Jennie Pintore: Given the current environment in the markets in the financial services industry, there is a change in how work is being perceived. Employees are putting more emphasis on the broader value proposition of their company and this includes the wellness support that a firm provides. We see this in our biannual employee survey and, in building a wellbeing strategy we try to respond to these trends. Our Wellness facilities try to cater for various elements of employee’s wellbeing, and to accommodate employees while they are in the office. This includes areas such as personal fitness, childcare, and healthcare, and our facilities are aimed at promoting these. Additionally, the role of managers in supporting employees is important and there is a growing focus on managers helping to manage their teams’ resilience. It’s important that managers feel equipped to have conversations with their teams around this and that they are comfortable to help direct them to the right resources.

The paradox is it’s taken as read… heads down and plough on, versus a heightened expectation of work/life balance and flexibility in the workplace? This in itself creates pressures.

Adam Perry: Employees are becoming more vocal about telling us what they would like to see in the workplace. Work/life balance may not be high on the corporate agenda, but it still matters for so many reasons. Our engagement scores are roughly holding steady or trending slightly down, and we know there’s a link between engagement and performance, but it’s important to really use the data to form opinion and strategy.

Dan Henry: Employment has fundamentally changed and if we’re still prescribing the same old solutions, we run the risk of missing the mark. Engagement is critical to wellbeing, but even the most engaged experience life disruption that causes them to behave differently to usual perceptions and expectations. The real weak link in that chain isn’t skills development, it isn’t even engagement, it is life disruption, so until we understand exactly how to tap into that, we will miss it and I think wellbeing allows us to get to these life issues, in both a direct and data intensive way.

It’s a sensitive issue, delving into people’s personal worlds, a lot of people don’t want their employer and colleagues know about their private lives. Also how “bespoke” and individual can employers afford to be?

Jo Winstanley: Our front line workers are working with people with drug and alcohol problems, it’s a difficult job. It’s about how we support them in doing that and it’s about how you look at the whole person. Looking at our Employee Assistance Programme data 70 percent are related to personal issues, nothing to do with work at all.

Adam Perry: I don’t think companies have an obligation to accommodate every personal life crisis, fundamentally that’s not our responsibility. What we’re trying to do is help smooth out the bumps in the road, that’s the focus. There are tactical things you can do, but I think there’s a danger of going too granular, you’ll get sucked into building corporate policy around compelling individual life stories that pull on your heart strings.

Simon Rickatson: I still think there’s a confidence issue that if I tell you something about me, that’s going to come back and bite me further down the line, that you’re going to use that against me.

Sharon Williams: It’s about treating people as whole people, we talk about “not leaving your whole self at the door”, we encourage people to bring their whole selves to work, so if you’re building an organisation based on a culture of trust, recognising that you have life outside of work is crucial in supporting managers’ capability, so it’s just about how you develop that culture.

Simon Rickatson: The thing is getting people to be aware, it takes somebody who’s observant to notice there’s something not right about colleagues.
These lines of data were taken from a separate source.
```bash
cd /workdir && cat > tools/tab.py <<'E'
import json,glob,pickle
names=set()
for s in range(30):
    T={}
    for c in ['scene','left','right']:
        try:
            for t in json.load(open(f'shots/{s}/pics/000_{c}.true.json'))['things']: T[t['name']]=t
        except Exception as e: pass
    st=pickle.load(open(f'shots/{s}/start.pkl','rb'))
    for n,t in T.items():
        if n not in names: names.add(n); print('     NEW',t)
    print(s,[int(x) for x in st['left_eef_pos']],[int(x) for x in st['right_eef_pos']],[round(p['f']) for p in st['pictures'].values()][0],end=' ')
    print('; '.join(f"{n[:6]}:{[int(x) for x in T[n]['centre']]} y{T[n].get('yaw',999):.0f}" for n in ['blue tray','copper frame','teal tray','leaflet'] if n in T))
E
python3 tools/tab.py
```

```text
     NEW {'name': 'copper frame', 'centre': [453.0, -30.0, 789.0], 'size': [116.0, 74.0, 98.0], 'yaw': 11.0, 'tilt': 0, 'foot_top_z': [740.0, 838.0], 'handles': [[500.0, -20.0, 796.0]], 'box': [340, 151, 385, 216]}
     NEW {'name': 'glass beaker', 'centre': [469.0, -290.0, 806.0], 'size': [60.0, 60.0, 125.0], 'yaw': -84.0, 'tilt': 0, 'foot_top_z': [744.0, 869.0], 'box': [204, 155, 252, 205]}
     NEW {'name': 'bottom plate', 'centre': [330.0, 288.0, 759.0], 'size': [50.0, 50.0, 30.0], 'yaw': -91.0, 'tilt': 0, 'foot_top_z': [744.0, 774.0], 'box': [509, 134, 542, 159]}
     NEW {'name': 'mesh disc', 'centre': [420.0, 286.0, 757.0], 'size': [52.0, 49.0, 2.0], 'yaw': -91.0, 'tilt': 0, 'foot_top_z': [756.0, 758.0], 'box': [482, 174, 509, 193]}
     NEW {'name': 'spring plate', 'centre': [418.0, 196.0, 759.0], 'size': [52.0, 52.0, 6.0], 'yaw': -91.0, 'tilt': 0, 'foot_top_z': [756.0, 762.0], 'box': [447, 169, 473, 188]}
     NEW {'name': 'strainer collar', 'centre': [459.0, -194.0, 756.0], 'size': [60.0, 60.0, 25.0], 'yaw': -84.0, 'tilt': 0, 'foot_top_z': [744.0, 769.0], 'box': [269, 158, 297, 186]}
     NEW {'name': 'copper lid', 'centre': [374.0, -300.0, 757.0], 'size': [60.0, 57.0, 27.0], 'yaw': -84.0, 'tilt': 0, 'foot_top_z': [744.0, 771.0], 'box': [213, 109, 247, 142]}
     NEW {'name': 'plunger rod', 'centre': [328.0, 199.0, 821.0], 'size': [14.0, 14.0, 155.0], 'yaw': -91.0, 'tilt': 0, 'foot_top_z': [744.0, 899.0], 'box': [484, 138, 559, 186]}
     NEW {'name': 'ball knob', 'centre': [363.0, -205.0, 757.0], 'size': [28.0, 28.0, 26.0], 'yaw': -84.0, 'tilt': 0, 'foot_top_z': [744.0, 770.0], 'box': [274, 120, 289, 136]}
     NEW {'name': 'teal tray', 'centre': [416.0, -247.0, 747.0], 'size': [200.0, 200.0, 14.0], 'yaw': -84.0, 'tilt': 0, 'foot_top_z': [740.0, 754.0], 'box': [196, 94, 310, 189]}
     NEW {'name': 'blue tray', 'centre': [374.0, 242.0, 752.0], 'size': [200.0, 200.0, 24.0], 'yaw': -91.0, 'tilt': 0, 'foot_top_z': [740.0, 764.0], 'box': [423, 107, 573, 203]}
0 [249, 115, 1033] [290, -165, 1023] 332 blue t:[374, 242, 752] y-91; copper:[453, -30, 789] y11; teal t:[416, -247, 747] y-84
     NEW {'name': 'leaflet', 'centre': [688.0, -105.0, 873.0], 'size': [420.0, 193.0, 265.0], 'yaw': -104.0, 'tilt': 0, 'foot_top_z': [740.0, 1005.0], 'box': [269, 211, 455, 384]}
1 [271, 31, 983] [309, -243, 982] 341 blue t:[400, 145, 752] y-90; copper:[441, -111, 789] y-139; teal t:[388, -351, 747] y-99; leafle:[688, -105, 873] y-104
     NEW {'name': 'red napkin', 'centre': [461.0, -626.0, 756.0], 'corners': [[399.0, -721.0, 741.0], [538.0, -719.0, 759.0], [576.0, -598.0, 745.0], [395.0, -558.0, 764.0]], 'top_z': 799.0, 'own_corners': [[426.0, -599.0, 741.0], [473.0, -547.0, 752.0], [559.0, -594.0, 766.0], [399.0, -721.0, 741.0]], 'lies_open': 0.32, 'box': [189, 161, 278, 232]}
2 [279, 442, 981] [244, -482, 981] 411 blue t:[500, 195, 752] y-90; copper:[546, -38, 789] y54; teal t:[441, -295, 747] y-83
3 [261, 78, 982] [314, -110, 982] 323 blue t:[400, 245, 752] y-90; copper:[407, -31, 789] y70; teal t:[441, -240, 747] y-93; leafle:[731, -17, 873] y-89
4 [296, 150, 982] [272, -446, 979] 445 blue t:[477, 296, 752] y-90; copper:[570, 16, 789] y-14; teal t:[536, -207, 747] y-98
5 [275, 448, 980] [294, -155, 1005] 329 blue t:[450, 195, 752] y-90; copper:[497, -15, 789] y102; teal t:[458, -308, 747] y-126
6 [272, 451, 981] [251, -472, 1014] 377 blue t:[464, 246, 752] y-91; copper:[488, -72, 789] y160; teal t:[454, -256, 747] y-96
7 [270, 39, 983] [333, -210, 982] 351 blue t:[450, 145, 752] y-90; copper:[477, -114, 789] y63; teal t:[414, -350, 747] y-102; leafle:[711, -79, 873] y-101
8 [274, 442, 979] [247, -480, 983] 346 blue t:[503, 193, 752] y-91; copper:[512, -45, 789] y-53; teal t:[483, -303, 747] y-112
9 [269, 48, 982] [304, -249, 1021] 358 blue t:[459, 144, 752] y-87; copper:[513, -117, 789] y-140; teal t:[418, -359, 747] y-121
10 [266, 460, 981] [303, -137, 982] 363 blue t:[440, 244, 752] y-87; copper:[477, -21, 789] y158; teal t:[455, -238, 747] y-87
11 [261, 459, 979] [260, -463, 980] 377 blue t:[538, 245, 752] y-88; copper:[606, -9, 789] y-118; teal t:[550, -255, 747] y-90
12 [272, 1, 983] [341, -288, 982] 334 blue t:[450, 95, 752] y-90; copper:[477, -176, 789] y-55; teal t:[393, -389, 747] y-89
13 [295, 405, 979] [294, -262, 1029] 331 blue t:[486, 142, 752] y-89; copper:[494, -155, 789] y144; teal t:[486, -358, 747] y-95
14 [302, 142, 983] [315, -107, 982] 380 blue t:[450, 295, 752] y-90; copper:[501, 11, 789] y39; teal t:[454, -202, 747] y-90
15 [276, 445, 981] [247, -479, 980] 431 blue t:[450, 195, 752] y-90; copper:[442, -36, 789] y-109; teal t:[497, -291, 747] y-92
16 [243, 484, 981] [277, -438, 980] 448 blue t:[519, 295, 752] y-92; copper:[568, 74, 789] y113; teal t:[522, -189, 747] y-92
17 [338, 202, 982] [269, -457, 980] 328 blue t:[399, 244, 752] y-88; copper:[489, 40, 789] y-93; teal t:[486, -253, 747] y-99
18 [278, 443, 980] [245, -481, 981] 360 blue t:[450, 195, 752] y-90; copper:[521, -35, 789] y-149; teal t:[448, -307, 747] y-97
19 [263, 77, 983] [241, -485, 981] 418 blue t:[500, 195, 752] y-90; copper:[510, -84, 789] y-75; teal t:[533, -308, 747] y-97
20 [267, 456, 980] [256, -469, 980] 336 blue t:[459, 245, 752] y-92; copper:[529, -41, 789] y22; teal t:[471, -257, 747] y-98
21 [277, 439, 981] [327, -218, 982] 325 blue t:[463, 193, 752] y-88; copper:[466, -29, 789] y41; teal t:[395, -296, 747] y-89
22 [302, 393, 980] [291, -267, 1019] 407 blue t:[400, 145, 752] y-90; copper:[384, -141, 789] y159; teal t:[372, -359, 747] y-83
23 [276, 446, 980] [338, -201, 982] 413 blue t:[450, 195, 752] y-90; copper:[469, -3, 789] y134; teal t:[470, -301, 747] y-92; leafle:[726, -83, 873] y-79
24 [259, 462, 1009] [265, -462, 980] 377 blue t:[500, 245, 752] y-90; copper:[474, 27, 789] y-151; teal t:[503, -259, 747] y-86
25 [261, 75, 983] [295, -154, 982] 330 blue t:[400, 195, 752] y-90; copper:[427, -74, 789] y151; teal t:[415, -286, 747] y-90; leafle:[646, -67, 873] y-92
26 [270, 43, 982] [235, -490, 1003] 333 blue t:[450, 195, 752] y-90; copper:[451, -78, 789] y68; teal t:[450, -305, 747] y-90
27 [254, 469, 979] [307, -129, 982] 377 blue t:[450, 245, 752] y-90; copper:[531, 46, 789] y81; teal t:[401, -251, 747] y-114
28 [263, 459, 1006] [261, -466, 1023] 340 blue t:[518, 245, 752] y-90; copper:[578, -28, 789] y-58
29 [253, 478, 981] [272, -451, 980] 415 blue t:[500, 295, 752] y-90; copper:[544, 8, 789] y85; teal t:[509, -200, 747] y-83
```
Managers need to be aware of staff and understand that they don’t leave their personal lives at the door. Having the external support such as the EAP programmes because this provides a level of anonymity.

What are the key and reliable indicators when assessing and monitoring levels of wellbeing? How do you correlate wellbeing with individual and collective performance?

Adam Perry: In terms of metrics, there’s a few basic ones, you need to be looking at employee engagement levels, you need to be looking at your absenteeism rates, accident rates and you can work with your EAP provider to understand what issues are being reported. You’ve got to look at turnover rates not just in aggregate, and if you see bad trends emerging, you’ve got to have the courage to bring the concerns up.

Sonia Gooljar: We need to try to get HR to look at the same data in a different way, which will prove to have its own challenges. To understand what it tells you about wellbeing, versus what it tells you about absence management is step one. The data will suggest initiatives which have a cost and so the questions that will be asked are; “how is this going to change the bottom line, what will be the real differences in absence rates/cost per absence”, and so the challenge around analytics is understanding what to do with it and getting jigsaw pieces to fit so that a wellbeing strategy can be defined and brought into action.

Adam Perry: Watch out for short-sightedness in how some managers think about the importance of well-being. An “old school” manager might say “I just want everyone to show up and work”. HR will say: “well then you’ll have to hire someone else when they leave. How much of your time is going to be spent rehiring? How much will that cost? How much HR resource will be used up? The moral of the story is that initiative has a cost and actually, a lot of time it’s much easier to manage costs at the frontend, and in this instance, that’s wellbeing. Leaders must look at the whole value stream and in most cases, a modest investment in health and wellbeing will help you avoid lots of costs.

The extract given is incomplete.